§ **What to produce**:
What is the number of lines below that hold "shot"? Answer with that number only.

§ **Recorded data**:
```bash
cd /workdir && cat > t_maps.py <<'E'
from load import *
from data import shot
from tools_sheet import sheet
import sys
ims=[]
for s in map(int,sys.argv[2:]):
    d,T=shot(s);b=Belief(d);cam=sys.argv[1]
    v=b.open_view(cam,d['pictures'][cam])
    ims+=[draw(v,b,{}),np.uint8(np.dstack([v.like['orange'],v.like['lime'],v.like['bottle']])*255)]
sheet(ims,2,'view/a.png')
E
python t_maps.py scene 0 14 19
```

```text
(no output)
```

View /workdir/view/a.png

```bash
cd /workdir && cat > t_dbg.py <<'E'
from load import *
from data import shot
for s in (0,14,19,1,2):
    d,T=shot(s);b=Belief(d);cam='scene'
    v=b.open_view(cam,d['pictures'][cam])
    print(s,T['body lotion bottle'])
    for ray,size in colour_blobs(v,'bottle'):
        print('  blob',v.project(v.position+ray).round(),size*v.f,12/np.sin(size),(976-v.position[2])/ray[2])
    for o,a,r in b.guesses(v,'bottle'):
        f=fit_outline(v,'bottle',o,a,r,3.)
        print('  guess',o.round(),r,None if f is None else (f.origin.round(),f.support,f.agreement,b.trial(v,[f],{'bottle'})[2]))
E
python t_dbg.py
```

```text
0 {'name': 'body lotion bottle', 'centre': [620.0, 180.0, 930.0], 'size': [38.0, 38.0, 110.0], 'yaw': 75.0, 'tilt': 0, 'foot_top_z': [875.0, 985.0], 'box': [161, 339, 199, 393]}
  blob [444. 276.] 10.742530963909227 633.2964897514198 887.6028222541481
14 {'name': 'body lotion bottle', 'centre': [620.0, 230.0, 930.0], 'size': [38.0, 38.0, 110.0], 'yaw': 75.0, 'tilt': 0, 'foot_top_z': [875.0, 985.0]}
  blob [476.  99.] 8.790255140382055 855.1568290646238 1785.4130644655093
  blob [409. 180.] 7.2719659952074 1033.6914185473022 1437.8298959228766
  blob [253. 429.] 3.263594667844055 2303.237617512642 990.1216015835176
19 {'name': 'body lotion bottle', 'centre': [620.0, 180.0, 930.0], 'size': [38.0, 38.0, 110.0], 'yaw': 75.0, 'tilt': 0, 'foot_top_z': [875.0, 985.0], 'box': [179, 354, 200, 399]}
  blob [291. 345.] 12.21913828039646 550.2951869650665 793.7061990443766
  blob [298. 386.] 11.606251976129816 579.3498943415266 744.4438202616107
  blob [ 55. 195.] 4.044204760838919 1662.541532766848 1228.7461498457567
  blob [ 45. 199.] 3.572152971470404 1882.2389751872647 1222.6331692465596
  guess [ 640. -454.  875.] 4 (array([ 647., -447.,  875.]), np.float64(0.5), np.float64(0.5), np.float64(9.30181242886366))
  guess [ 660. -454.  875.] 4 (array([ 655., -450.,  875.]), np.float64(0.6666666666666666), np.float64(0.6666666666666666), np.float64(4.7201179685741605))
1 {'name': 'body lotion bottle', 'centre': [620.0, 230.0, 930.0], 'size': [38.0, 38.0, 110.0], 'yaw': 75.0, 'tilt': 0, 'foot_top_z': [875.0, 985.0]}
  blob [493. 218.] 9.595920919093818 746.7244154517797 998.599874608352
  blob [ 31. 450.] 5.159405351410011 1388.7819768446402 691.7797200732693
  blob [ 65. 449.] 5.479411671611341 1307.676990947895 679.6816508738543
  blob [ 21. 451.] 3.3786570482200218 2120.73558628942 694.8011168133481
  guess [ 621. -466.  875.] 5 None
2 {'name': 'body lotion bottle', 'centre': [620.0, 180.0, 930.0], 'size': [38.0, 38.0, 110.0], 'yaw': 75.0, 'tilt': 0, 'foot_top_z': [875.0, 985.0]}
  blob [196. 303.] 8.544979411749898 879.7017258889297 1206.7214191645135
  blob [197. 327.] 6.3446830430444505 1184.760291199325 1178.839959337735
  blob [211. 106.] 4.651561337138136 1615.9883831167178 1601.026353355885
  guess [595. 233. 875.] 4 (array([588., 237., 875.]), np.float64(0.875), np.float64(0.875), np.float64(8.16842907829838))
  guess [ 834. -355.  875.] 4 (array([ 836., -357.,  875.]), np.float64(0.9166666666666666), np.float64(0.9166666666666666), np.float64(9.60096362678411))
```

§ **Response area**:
4